Drammaticamente, le nostre inquietudini hanno preso corpo. Quel convincimento sulla necessità di un’Europa politica forte e compiuta si misura oggi su di uno scenario che vede la guerra nel cuore del continente e l’ambizione russa di segnare un dominio territoriale che arrivi a controllare il Mar Nero e (forse solo per l’intanto) il territorio della nazione Ucraina, fondando questa pretesa sulle ragioni del nazionalismo. Come conseguenza è morte, distruzione, disastro umanitario e tentativo di cancellare identità e forme democratiche di quel paese.
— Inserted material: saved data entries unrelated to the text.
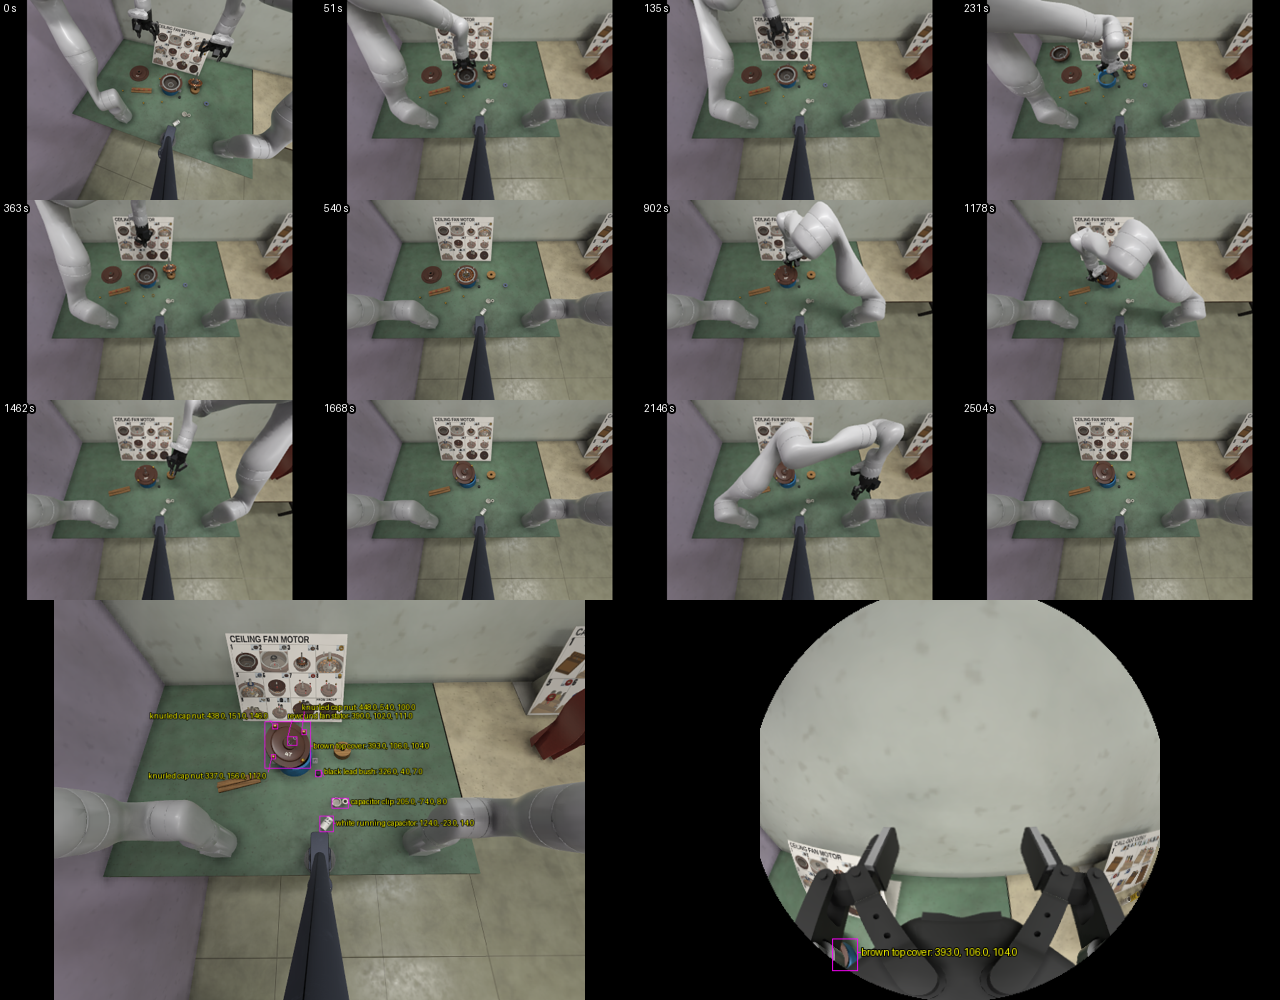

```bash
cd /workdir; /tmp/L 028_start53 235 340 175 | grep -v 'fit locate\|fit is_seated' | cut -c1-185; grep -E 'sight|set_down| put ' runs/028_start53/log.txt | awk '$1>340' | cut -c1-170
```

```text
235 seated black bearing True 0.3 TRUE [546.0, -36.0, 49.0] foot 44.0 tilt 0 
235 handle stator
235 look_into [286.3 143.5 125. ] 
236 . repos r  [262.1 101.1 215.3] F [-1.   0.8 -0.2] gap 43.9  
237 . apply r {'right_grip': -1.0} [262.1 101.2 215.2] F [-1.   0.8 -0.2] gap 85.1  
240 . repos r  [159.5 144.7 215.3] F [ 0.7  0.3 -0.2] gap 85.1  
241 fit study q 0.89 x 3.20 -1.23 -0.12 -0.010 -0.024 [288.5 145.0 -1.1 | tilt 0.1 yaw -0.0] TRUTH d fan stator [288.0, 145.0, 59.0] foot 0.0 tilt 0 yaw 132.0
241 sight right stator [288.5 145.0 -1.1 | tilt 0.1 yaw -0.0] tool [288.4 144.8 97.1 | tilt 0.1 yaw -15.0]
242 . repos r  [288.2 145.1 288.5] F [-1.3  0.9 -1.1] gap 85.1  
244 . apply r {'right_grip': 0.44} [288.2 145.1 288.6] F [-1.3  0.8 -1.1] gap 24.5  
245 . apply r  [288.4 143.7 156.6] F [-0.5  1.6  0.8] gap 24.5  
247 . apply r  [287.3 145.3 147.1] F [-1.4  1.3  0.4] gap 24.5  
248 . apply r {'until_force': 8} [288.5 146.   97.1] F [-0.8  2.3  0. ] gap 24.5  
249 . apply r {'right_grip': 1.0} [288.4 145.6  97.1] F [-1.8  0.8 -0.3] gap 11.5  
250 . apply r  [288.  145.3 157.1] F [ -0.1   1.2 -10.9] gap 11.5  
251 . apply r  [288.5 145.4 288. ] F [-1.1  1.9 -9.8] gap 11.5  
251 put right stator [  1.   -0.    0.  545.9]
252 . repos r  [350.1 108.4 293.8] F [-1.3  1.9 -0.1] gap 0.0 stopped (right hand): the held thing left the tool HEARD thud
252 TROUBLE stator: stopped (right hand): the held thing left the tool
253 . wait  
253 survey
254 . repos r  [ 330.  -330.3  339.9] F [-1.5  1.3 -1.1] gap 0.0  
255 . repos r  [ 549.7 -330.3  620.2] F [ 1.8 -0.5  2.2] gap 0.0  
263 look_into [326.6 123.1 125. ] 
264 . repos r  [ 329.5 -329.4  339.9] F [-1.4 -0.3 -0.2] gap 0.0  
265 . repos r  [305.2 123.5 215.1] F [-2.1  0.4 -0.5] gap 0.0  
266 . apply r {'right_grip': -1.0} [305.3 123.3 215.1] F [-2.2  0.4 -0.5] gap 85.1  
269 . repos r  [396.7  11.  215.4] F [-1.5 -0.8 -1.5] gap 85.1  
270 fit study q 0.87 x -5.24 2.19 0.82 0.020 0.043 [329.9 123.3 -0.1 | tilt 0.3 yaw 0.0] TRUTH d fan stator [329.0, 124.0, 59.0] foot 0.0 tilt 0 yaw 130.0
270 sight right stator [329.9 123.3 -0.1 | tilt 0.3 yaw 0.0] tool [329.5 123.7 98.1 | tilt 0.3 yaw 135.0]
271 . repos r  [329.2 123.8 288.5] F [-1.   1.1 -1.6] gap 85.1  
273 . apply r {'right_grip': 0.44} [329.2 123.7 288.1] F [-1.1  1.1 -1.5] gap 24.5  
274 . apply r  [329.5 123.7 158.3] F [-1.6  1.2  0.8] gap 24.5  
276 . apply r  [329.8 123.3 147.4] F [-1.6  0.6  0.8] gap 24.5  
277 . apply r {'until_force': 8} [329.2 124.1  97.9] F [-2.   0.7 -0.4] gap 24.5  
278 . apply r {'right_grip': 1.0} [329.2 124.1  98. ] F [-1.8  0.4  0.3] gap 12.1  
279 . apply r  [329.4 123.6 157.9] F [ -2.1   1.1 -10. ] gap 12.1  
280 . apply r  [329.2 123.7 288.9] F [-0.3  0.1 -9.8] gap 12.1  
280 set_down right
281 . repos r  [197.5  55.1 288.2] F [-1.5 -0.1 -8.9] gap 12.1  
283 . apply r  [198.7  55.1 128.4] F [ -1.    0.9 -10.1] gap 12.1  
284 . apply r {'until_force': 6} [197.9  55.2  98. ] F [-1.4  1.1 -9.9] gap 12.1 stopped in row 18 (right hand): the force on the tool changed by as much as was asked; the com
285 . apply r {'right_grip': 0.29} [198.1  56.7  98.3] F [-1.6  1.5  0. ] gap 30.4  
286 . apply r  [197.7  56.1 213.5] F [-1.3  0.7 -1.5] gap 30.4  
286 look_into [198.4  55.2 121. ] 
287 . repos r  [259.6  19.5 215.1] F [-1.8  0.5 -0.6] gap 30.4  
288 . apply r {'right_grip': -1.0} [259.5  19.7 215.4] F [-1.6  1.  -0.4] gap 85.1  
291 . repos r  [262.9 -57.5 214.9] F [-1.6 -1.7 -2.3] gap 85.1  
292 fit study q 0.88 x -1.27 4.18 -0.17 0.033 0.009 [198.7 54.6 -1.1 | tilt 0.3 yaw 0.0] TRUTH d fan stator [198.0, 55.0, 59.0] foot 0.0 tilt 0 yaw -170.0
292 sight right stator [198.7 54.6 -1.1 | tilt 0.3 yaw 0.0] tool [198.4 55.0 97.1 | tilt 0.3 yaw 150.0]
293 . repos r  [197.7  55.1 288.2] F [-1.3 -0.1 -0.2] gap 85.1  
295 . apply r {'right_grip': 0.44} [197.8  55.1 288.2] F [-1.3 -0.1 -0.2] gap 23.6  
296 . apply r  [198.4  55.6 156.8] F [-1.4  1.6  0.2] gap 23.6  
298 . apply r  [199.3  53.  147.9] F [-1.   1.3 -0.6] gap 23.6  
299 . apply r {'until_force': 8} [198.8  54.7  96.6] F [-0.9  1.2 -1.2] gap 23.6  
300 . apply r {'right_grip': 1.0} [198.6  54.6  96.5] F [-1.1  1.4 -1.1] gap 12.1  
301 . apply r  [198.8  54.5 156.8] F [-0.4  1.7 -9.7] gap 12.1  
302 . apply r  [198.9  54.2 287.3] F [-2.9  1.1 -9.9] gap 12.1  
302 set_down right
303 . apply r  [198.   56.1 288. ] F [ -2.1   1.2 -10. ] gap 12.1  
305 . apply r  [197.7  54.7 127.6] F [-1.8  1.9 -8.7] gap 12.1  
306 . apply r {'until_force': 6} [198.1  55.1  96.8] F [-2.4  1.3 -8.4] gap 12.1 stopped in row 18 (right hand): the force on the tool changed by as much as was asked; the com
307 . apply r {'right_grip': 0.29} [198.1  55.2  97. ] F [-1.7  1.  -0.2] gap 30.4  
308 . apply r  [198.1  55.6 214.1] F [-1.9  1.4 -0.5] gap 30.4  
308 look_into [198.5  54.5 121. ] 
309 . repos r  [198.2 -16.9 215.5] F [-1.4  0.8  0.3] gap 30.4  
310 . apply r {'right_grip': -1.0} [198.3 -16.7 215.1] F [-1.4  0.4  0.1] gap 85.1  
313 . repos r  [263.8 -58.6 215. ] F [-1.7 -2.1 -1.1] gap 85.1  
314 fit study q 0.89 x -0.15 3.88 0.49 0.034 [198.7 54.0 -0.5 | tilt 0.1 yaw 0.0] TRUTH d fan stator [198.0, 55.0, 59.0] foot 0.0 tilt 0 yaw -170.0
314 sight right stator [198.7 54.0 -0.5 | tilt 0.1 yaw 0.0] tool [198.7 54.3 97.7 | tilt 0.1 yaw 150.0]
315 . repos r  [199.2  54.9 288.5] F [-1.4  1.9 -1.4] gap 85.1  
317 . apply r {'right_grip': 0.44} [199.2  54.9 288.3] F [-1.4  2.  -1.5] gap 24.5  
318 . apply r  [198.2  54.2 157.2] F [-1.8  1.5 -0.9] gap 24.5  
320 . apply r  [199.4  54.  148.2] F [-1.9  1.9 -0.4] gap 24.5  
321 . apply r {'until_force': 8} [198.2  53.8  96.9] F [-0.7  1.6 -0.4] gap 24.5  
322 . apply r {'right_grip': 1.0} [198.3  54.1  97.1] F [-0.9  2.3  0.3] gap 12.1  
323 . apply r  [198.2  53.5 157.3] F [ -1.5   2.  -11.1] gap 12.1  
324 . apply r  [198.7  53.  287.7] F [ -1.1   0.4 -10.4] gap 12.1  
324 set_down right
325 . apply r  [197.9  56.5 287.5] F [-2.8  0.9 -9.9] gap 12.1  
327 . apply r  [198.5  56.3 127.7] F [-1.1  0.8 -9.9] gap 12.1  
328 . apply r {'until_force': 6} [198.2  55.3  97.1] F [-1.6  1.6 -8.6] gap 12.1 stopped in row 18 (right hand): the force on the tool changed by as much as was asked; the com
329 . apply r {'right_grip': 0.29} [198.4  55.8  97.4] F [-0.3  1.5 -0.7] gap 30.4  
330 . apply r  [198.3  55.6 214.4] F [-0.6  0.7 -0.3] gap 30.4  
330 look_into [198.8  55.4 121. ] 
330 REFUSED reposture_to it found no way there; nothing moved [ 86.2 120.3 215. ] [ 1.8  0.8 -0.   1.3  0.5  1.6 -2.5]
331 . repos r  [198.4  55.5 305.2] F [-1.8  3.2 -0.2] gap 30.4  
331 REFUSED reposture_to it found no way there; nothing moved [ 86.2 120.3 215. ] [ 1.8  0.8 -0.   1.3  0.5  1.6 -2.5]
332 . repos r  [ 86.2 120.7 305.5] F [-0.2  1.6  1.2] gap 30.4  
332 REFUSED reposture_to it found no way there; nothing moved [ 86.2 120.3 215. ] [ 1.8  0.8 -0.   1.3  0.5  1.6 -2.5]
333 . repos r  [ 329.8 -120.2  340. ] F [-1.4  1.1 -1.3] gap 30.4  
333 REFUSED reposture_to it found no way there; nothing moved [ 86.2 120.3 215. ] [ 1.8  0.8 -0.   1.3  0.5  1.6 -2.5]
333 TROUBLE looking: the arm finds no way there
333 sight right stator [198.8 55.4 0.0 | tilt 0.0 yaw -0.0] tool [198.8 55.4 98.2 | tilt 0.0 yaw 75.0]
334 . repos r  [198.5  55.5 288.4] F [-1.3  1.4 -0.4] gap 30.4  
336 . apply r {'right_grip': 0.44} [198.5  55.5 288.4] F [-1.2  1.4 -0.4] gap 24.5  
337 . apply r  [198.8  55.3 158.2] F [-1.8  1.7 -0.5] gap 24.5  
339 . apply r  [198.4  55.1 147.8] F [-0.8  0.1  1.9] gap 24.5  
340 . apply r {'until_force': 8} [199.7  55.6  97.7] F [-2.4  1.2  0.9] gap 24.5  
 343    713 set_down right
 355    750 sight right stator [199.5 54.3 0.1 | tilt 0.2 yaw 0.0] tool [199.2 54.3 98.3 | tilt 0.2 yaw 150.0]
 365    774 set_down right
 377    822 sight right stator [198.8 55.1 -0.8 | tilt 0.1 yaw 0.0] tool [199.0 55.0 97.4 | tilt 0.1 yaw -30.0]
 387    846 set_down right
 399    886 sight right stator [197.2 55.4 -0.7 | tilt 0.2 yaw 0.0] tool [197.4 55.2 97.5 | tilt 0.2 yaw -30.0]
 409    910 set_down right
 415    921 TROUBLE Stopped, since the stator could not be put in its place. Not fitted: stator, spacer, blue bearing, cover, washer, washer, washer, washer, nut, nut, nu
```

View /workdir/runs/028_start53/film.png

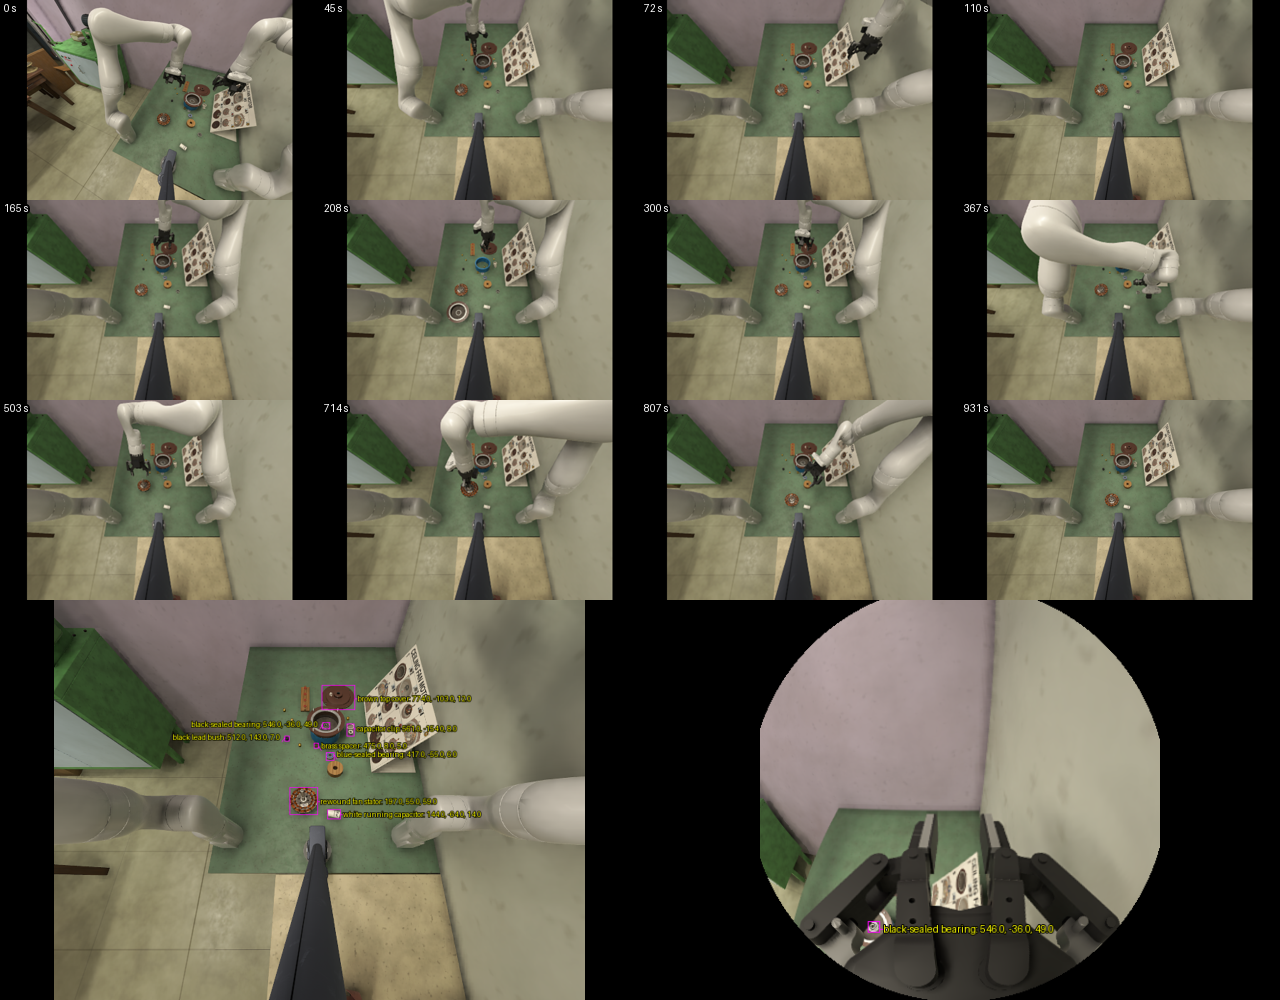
Dall’altra parte, tra i paesi dell’Unione, matura in queste settimane una più acuta consapevolezza di un destino condiviso. Una nuova necessità sollecita all’adozione di posizioni comuni e di uno stretto coordinamento in materia di politica estera e di difesa, due dei capitoli sui quali più faticosamente si percorre da troppi anni la strada dell’unione politica. Sono certamente segnali positivi, che manifestano come viva e necessaria, in questa fase, l’esigenza di portare a un’unica coerenza le politiche dei diversi paesi, ma saremmo ciechi se ci fermassimo a compiacerci di questi risultati. Essi sono frutto di una drammatica emergenza, ma non possiamo dimenticare che il cammino verso la compiuta integrazione non ammette scorciatoie, che uno stretto coordinamento non può sostituire una politica comune, e parallelamente che, sul piano istituzionale, non si può eludere il nodo del superamento del metodo intergovernativo, né quello del continuo impegno sul fronte della qualità della democrazia e del rispetto dei valori fondanti dell’Unione, anche tra i paesi membri.
Oggi, purtroppo, la parola “democrazia” si aggettiva anche con la parola “illiberale” e ne sono prova regimi di paesi che fanno parte dell’Unione.
La crisi ucraina ci ripropone con urgente necessità il tema del senso stesso dell’unità europea e dovrebbe essere questo il cuore di una franca discussione politica sul destino dell’Europa tra i paesi che la compongono.